Box set by Bobby Bridger
- Released: 2000
- Recorded: Timberjack Joe's Tipi, Denver Sound Studios and Hill On The Moon Studios, 17–25 July 1975, 18–19 March 2000, and 4–6 April 2000.
- Genre: Folk, acoustic, historical
- Label: White Coyote Music, ASCAP

= A Ballad of the West =

A Ballad of the West is a three-part story by Bobby Bridger told in Homeric verse and song about the Mountain Men, William F. "Buffalo Bill" Cody, and the Lakota Sioux people inspired by John G. Neihardt's A Cycle of the West.
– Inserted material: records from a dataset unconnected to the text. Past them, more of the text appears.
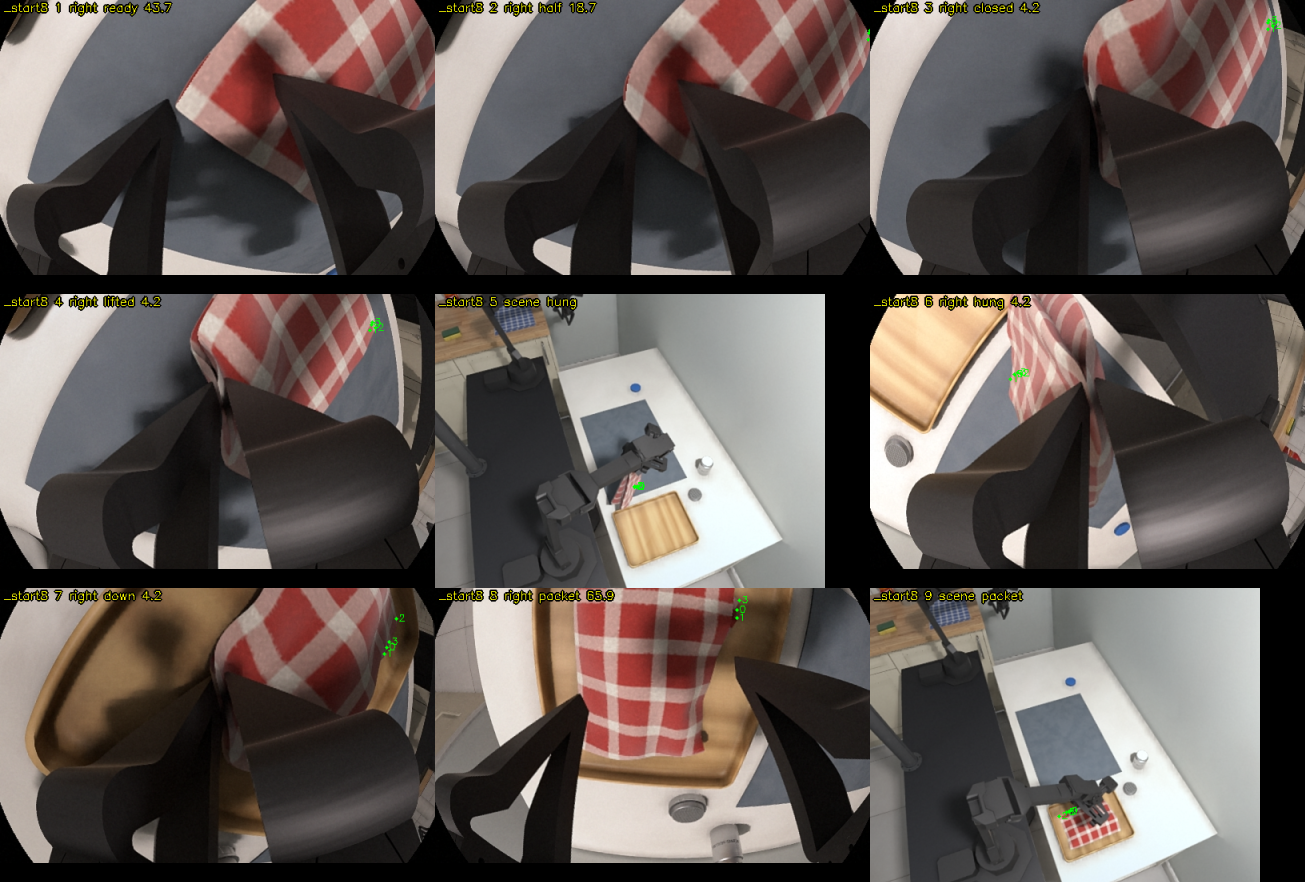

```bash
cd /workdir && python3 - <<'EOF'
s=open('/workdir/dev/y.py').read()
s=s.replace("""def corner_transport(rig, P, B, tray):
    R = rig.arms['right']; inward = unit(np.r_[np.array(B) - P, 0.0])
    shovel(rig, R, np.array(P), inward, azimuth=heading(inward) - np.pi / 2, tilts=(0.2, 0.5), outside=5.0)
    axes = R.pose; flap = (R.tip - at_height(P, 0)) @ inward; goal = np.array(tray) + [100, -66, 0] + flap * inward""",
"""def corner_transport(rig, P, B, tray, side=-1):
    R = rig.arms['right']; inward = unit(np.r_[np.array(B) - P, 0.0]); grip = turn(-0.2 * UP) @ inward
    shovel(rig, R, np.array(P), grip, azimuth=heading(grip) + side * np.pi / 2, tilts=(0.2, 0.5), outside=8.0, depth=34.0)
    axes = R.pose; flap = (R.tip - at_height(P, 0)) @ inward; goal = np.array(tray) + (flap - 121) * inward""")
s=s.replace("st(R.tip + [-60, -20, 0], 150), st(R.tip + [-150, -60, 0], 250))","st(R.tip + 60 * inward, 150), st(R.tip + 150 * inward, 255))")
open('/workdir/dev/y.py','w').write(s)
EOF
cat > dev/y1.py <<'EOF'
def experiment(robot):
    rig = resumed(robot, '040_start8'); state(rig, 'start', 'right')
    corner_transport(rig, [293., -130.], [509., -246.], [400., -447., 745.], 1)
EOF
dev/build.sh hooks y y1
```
Part One: Seekers of the Fleece:
This ballad presents the life story of mountain man Jim Bridger and the Fur Trade Era. Jim Bridger is Bobby Bridger's great granduncle. Beginning with Jim Bridger's historic ascension of the Missouri River with the Ashely-Henry Expedition in 1822, Seekers of the Fleece tells of the initial interactions between Euro-Americans and Native Americans, as well as the beginning of the American Emigration Era and the Indian Wars. This ballad was inspired by Alfred Jacob Miller's Western watercolors.

Part Two: Pahaska:
Pahaska is the Lakota word for "long hair," what the Sioux fondly called William F. "Buffalo Bill" Cody, and subsequently the name of the second ballad in the trilogy. Beginning with Buffalo Bill's birth in 1846, Pahaska chronicles Buffalo Bill's adventurous boyhood on the Great Plains, his career as a Pony Express rider, buffalo hunter, army scout, and his rise to global celebrity with the creation of the Wild West Show. Bobby Bridger also wrote a biography on Buffalo Bill recently published by the University of Texas Press, titled Buffalo Bill and Sitting Bull: Inventing the Wild West.

Part Three: Lakota:
Lakota begins with the meeting of Nebraska epic poet, John Neihardt, and the Lakota Holy Man, Black Elk, in South Dakota in 1931, of which would bring the famous book Black Elk Speaks. A 'telling of a telling of a telling,' Lakota presents Black Elk's recollections to Neihardt of the Indian Wars Era (1860–1890), Red Cloud and the Fetterman Massacre, the Battle of Little Big Horn, the deaths of Crazy Horse and Sitting Bull, travels with Buffalo Bill's Wild West Show, and the Massacre at Wounded Knee.

A Ballad of the West was partially recorded in a tipi in the Colorado Rockies and completed in a 24 track studio in Denver in 1975 with Slim Pickens and The Lost Gonzo Band: John and Jim Inmon, Bob Livingston, Gary P. Nunn and Donnie Dolan. Slim's love of the mountain men brought him to volunteer his talents to narrate Seekers of the Fleece. Bridger has been performing A Ballad of the West around the globe for nearly four decades as a one-man show.